EDITORIAUX 2007

Mai 2007
Prospective, hérésie et mauvaises herbes

« Il y a une écologie des mauvaises idées,
comme il y a une écologie des mauvaises herbes. »

Gregory Bateson

Peut-être devrions-nous aborder les questions d’environnement à la manière dont les Japonais gèrent les tremblements de terre. Ils savent qu’il s’en produira, mais ils ne savent ni où, ni quand, ni sous quelle forme, ni avec quelle intensité. Ils se sont donc entraînés et organisés en conséquence : la population a appris depuis l’école les précautions à prendre, les équipements sont conçus pour résister. Le même tremblement de terre qui ferait des milliers de victimes ailleurs ne perturbe pas longtemps l’activité.

Tout le monde a lu le rapport de Nicholas Stern, ou en a entendu parler, même les milieux jusqu’à présent les plus sceptiques admettent désormais que de graves bouleversements écologiques pourraient se produire avec la soudaineté d’un tremblement de terre… Et pourtant, grande serait la perturbation, sans doute aggravée encore quand il apparaîtrait qu’elle pourrait n’être que le prélude à une situation irréversiblement différente.

L’attitude prospective est particulièrement appropriée ici, car elle implique proximité vis-à-vis des faits et réserve vis-à-vis des opinions, souci conjugué de la vue d’ensemble, du mouvement et de l’action. C’est pourquoi nous proposons ici quelques idées simples pour, dans la masse énorme des tâches à accomplir, gérer l’inévitable.

Vite, multiplier et généraliser les initiatives de prévention et d’accompagnement, déjà engagées (diminution des émissions de CO2 par l’industrie et les automobiles…), ou envisagées (bâtiments écologiques…), aller de l’avant dans la conception et la mise en œuvre d’une nouvelle génération de modes d’organisation, de produits et de systèmes, donner leur chance aux compétences et aux idées.

Bien comprendre que l’accompagnement et la prise en charge des phénomènes, notamment climatiques, que nous pouvons être amenés à connaître relèvent de la société, des sociétés, et non d’abord des autorités publiques. De fait, et c’est encourageant, nombreuses sont les personnes, les collectivités locales, qui commencent à agir.
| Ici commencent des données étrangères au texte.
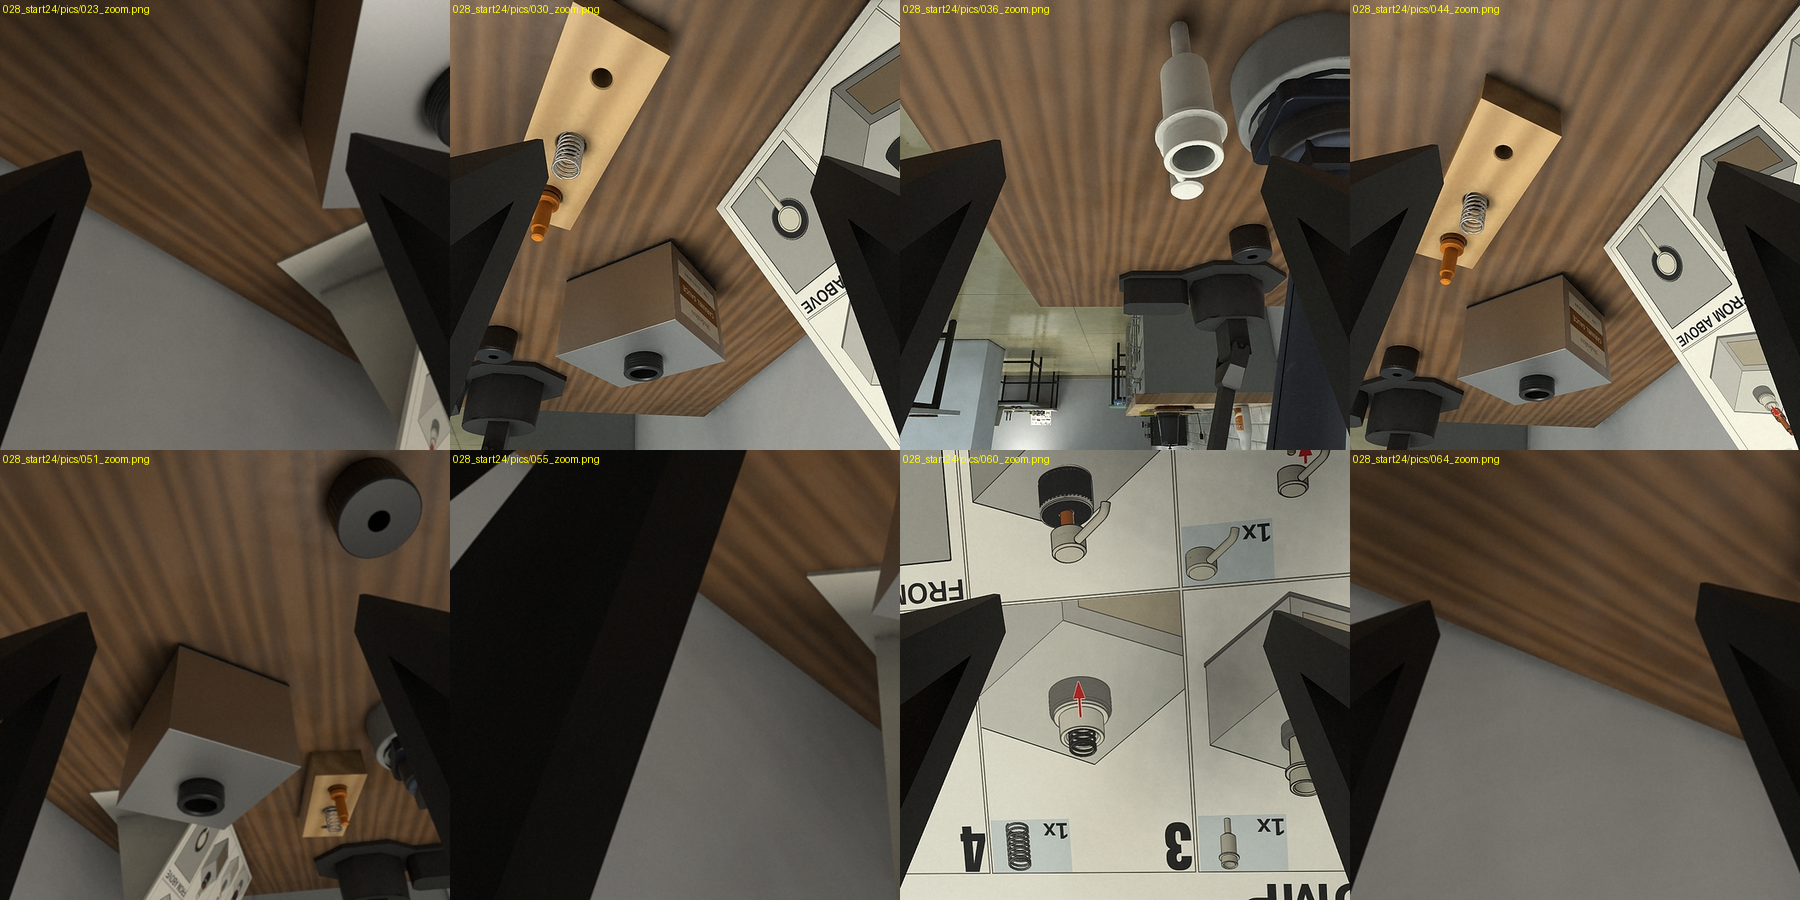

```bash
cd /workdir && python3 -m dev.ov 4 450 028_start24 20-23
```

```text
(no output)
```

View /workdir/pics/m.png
Affirmer le caractère essentiel de la gouvernance, qui donne sa chance à une société civile devenue mondiale, interactive et synchrone, qui subordonne le local au global mais peut instantanément « globaliser le local », une société d’opinion façonnée par la « modernité liquide », selon l’expression du sociologue Zygmunt Bauman. Qui nous laisse libres face aux appels à une frugalité virgilienne ou rousseauiste, dont le cadre le plus évident serait une de ces sociétés totalitaires, pour lesquelles l’innovation est toujours synonyme de risque politique. Qui permet au développement durable de se faire effectivement, dans l’entre-deux de l’esprit, de la recherche de sens, de l’équilibre entre l’être et l’avoir.

Anticiper les émotions collectives qui se manifesteront au début de la crise et risquent d’être destructrices et de compromettre des avenirs possibles.

Et sans cesse nous référer à la matrice atemporelle de tout changement :

« Regardons en arrière, nous montons par degré l’échelle de la création.
Nous avons été minéral, plante, puis animal et enfin homme ;
En laissant pour toujours la terre nous deviendrons anges.
Dépassons même la condition des anges !
Pénètre en cet océan,
Et la goutte d’eau que tu es pourra devenir mer. »

Pietro Citatti (in La lumière de la nuit)

Légitime à porter ce message, l’Europe aurait vocation à devenir le premier, le plus imaginatif, le plus audacieux des laboratoires de la gouvernance.